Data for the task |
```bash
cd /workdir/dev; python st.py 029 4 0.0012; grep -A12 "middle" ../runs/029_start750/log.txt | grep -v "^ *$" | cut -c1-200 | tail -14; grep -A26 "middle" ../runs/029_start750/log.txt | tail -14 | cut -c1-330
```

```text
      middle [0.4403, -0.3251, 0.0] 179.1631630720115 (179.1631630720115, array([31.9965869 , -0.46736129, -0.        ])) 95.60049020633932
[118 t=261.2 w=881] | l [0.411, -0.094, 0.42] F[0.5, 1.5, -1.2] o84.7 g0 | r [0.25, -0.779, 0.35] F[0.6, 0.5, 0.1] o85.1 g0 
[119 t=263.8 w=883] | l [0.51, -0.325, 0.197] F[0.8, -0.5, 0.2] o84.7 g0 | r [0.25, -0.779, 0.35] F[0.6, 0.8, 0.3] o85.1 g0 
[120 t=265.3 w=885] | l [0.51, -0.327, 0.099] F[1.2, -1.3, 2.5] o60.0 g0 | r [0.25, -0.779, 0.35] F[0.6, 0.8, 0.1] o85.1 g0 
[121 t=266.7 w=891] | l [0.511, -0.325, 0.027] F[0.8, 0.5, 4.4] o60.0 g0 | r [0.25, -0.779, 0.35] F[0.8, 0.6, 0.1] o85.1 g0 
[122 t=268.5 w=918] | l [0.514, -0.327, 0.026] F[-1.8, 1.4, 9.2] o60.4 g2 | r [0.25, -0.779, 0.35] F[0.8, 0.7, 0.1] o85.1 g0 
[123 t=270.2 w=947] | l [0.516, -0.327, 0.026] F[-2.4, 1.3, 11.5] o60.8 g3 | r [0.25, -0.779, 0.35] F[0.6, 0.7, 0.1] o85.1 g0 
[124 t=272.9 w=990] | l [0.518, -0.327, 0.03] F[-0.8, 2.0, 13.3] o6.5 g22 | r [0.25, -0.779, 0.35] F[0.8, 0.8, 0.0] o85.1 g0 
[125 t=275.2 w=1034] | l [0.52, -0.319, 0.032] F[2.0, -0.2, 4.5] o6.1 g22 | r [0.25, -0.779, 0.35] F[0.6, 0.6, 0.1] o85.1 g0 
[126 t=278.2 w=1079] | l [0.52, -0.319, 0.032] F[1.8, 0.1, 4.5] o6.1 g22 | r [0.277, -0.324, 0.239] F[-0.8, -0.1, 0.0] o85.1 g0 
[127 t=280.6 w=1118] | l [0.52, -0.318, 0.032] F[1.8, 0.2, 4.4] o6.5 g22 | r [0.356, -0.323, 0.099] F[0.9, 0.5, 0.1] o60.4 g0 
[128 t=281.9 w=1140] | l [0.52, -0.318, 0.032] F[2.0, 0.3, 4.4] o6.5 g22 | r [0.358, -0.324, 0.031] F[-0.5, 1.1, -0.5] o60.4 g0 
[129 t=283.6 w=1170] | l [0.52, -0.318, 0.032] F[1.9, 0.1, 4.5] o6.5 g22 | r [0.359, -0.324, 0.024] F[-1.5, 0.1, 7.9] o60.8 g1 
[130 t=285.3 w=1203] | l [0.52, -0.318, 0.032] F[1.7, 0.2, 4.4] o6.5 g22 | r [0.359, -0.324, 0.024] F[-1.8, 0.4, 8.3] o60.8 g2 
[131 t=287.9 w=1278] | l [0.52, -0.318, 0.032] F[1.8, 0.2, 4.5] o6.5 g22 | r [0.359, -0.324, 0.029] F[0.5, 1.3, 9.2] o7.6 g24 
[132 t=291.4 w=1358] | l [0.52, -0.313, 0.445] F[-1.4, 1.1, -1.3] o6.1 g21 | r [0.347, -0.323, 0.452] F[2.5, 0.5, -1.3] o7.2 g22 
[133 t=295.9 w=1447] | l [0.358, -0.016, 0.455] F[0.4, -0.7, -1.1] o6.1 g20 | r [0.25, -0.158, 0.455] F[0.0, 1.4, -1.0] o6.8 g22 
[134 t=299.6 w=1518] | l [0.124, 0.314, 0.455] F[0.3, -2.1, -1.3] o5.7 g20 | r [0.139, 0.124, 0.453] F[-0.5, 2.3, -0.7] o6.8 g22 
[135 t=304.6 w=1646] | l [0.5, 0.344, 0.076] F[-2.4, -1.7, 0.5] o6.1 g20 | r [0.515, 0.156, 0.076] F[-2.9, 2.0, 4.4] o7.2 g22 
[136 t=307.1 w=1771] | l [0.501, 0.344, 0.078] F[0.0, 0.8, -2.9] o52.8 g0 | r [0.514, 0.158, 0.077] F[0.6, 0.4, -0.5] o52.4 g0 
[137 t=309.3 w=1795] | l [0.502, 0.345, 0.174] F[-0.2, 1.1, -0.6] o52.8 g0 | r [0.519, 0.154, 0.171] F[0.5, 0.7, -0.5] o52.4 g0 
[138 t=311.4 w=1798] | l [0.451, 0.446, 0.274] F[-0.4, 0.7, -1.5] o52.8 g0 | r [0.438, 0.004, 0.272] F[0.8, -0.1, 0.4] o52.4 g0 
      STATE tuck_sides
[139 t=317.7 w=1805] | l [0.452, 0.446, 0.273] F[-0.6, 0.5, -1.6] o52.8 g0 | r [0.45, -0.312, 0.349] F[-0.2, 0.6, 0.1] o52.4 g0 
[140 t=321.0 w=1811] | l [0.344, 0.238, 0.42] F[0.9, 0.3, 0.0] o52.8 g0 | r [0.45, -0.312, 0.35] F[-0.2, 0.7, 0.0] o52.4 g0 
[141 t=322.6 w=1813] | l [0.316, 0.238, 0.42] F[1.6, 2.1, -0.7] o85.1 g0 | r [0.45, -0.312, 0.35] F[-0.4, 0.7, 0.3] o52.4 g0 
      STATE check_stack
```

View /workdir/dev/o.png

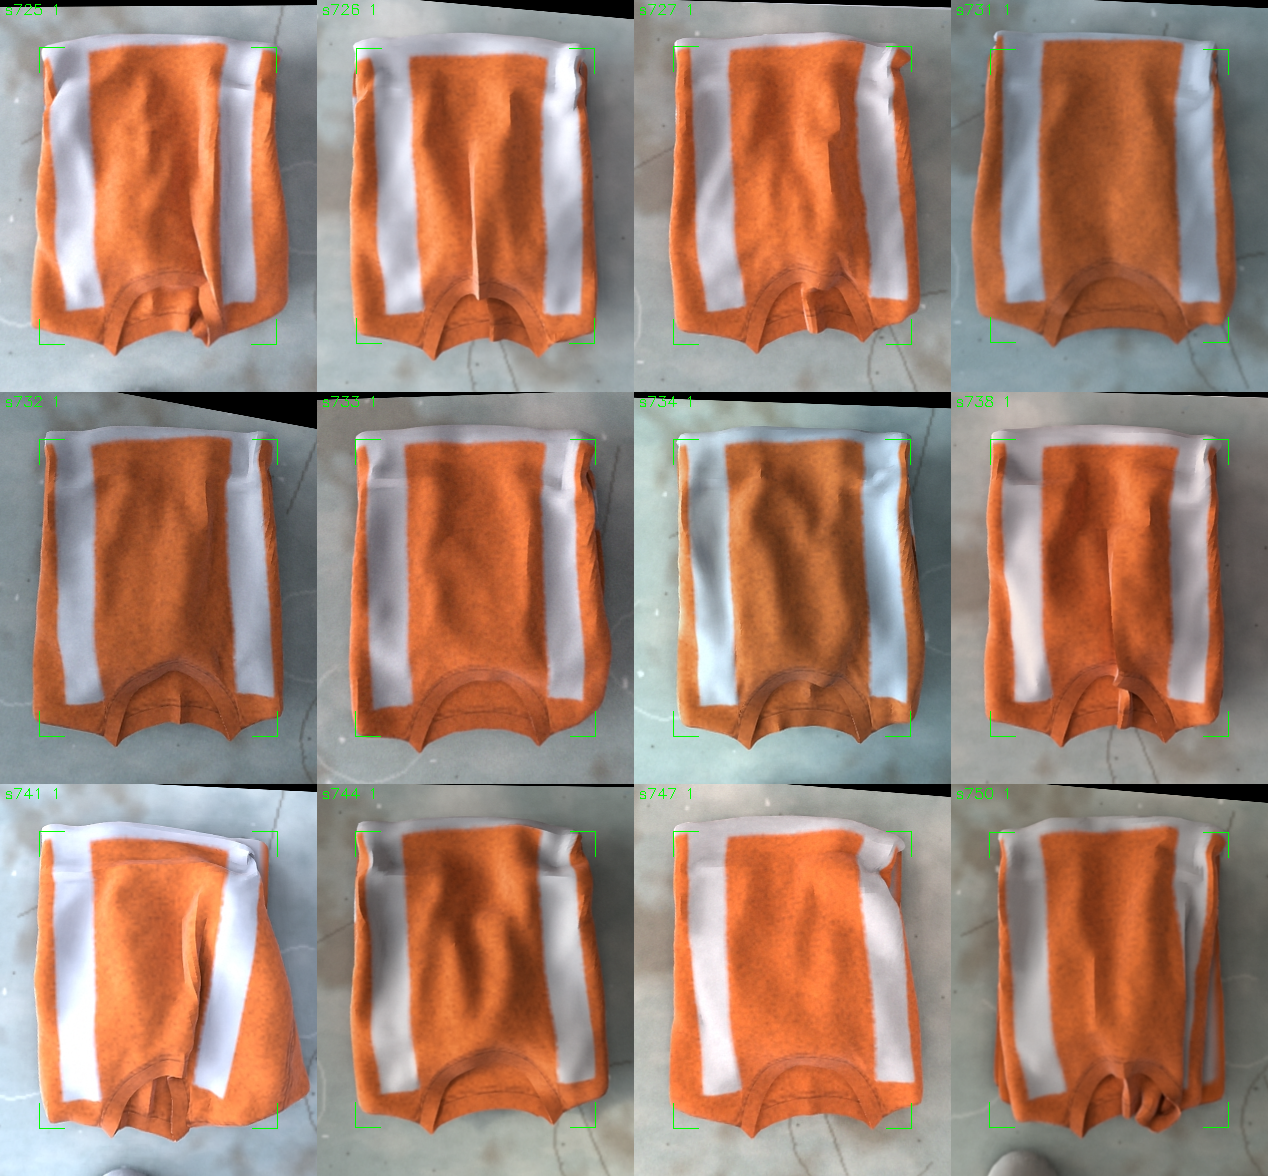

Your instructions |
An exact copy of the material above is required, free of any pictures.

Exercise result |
```bash
cd /workdir/dev; python st.py 029 4 0.0012; grep -A12 "middle" ../runs/029_start750/log.txt | grep -v "^ *$" | cut -c1-200 | tail -14; grep -A26 "middle" ../runs/029_start750/log.txt | tail -14 | cut -c1-330
```

```text
      middle [0.4403, -0.3251, 0.0] 179.1631630720115 (179.1631630720115, array([31.9965869 , -0.46736129, -0.        ])) 95.60049020633932
[118 t=261.2 w=881] | l [0.411, -0.094, 0.42] F[0.5, 1.5, -1.2] o84.7 g0 | r [0.25, -0.779, 0.35] F[0.6, 0.5, 0.1] o85.1 g0 
[119 t=263.8 w=883] | l [0.51, -0.325, 0.197] F[0.8, -0.5, 0.2] o84.7 g0 | r [0.25, -0.779, 0.35] F[0.6, 0.8, 0.3] o85.1 g0 
[120 t=265.3 w=885] | l [0.51, -0.327, 0.099] F[1.2, -1.3, 2.5] o60.0 g0 | r [0.25, -0.779, 0.35] F[0.6, 0.8, 0.1] o85.1 g0 
[121 t=266.7 w=891] | l [0.511, -0.325, 0.027] F[0.8, 0.5, 4.4] o60.0 g0 | r [0.25, -0.779, 0.35] F[0.8, 0.6, 0.1] o85.1 g0 
[122 t=268.5 w=918] | l [0.514, -0.327, 0.026] F[-1.8, 1.4, 9.2] o60.4 g2 | r [0.25, -0.779, 0.35] F[0.8, 0.7, 0.1] o85.1 g0 
[123 t=270.2 w=947] | l [0.516, -0.327, 0.026] F[-2.4, 1.3, 11.5] o60.8 g3 | r [0.25, -0.779, 0.35] F[0.6, 0.7, 0.1] o85.1 g0 
[124 t=272.9 w=990] | l [0.518, -0.327, 0.03] F[-0.8, 2.0, 13.3] o6.5 g22 | r [0.25, -0.779, 0.35] F[0.8, 0.8, 0.0] o85.1 g0 
[125 t=275.2 w=1034] | l [0.52, -0.319, 0.032] F[2.0, -0.2, 4.5] o6.1 g22 | r [0.25, -0.779, 0.35] F[0.6, 0.6, 0.1] o85.1 g0 
[126 t=278.2 w=1079] | l [0.52, -0.319, 0.032] F[1.8, 0.1, 4.5] o6.1 g22 | r [0.277, -0.324, 0.239] F[-0.8, -0.1, 0.0] o85.1 g0 
[127 t=280.6 w=1118] | l [0.52, -0.318, 0.032] F[1.8, 0.2, 4.4] o6.5 g22 | r [0.356, -0.323, 0.099] F[0.9, 0.5, 0.1] o60.4 g0 
[128 t=281.9 w=1140] | l [0.52, -0.318, 0.032] F[2.0, 0.3, 4.4] o6.5 g22 | r [0.358, -0.324, 0.031] F[-0.5, 1.1, -0.5] o60.4 g0 
[129 t=283.6 w=1170] | l [0.52, -0.318, 0.032] F[1.9, 0.1, 4.5] o6.5 g22 | r [0.359, -0.324, 0.024] F[-1.5, 0.1, 7.9] o60.8 g1 
[130 t=285.3 w=1203] | l [0.52, -0.318, 0.032] F[1.7, 0.2, 4.4] o6.5 g22 | r [0.359, -0.324, 0.024] F[-1.8, 0.4, 8.3] o60.8 g2 
[131 t=287.9 w=1278] | l [0.52, -0.318, 0.032] F[1.8, 0.2, 4.5] o6.5 g22 | r [0.359, -0.324, 0.029] F[0.5, 1.3, 9.2] o7.6 g24 
[132 t=291.4 w=1358] | l [0.52, -0.313, 0.445] F[-1.4, 1.1, -1.3] o6.1 g21 | r [0.347, -0.323, 0.452] F[2.5, 0.5, -1.3] o7.2 g22 
[133 t=295.9 w=1447] | l [0.358, -0.016, 0.455] F[0.4, -0.7, -1.1] o6.1 g20 | r [0.25, -0.158, 0.455] F[0.0, 1.4, -1.0] o6.8 g22 
[134 t=299.6 w=1518] | l [0.124, 0.314, 0.455] F[0.3, -2.1, -1.3] o5.7 g20 | r [0.139, 0.124, 0.453] F[-0.5, 2.3, -0.7] o6.8 g22 
[135 t=304.6 w=1646] | l [0.5, 0.344, 0.076] F[-2.4, -1.7, 0.5] o6.1 g20 | r [0.515, 0.156, 0.076] F[-2.9, 2.0, 4.4] o7.2 g22 
[136 t=307.1 w=1771] | l [0.501, 0.344, 0.078] F[0.0, 0.8, -2.9] o52.8 g0 | r [0.514, 0.158, 0.077] F[0.6, 0.4, -0.5] o52.4 g0 
[137 t=309.3 w=1795] | l [0.502, 0.345, 0.174] F[-0.2, 1.1, -0.6] o52.8 g0 | r [0.519, 0.154, 0.171] F[0.5, 0.7, -0.5] o52.4 g0 
[138 t=311.4 w=1798] | l [0.451, 0.446, 0.274] F[-0.4, 0.7, -1.5] o52.8 g0 | r [0.438, 0.004, 0.272] F[0.8, -0.1, 0.4] o52.4 g0 
      STATE tuck_sides
[139 t=317.7 w=1805] | l [0.452, 0.446, 0.273] F[-0.6, 0.5, -1.6] o52.8 g0 | r [0.45, -0.312, 0.349] F[-0.2, 0.6, 0.1] o52.4 g0 
[140 t=321.0 w=1811] | l [0.344, 0.238, 0.42] F[0.9, 0.3, 0.0] o52.8 g0 | r [0.45, -0.312, 0.35] F[-0.2, 0.7, 0.0] o52.4 g0 
[141 t=322.6 w=1813] | l [0.316, 0.238, 0.42] F[1.6, 2.1, -0.7] o85.1 g0 | r [0.45, -0.312, 0.35] F[-0.4, 0.7, 0.3] o52.4 g0 
      STATE check_stack
```

View /workdir/dev/o.png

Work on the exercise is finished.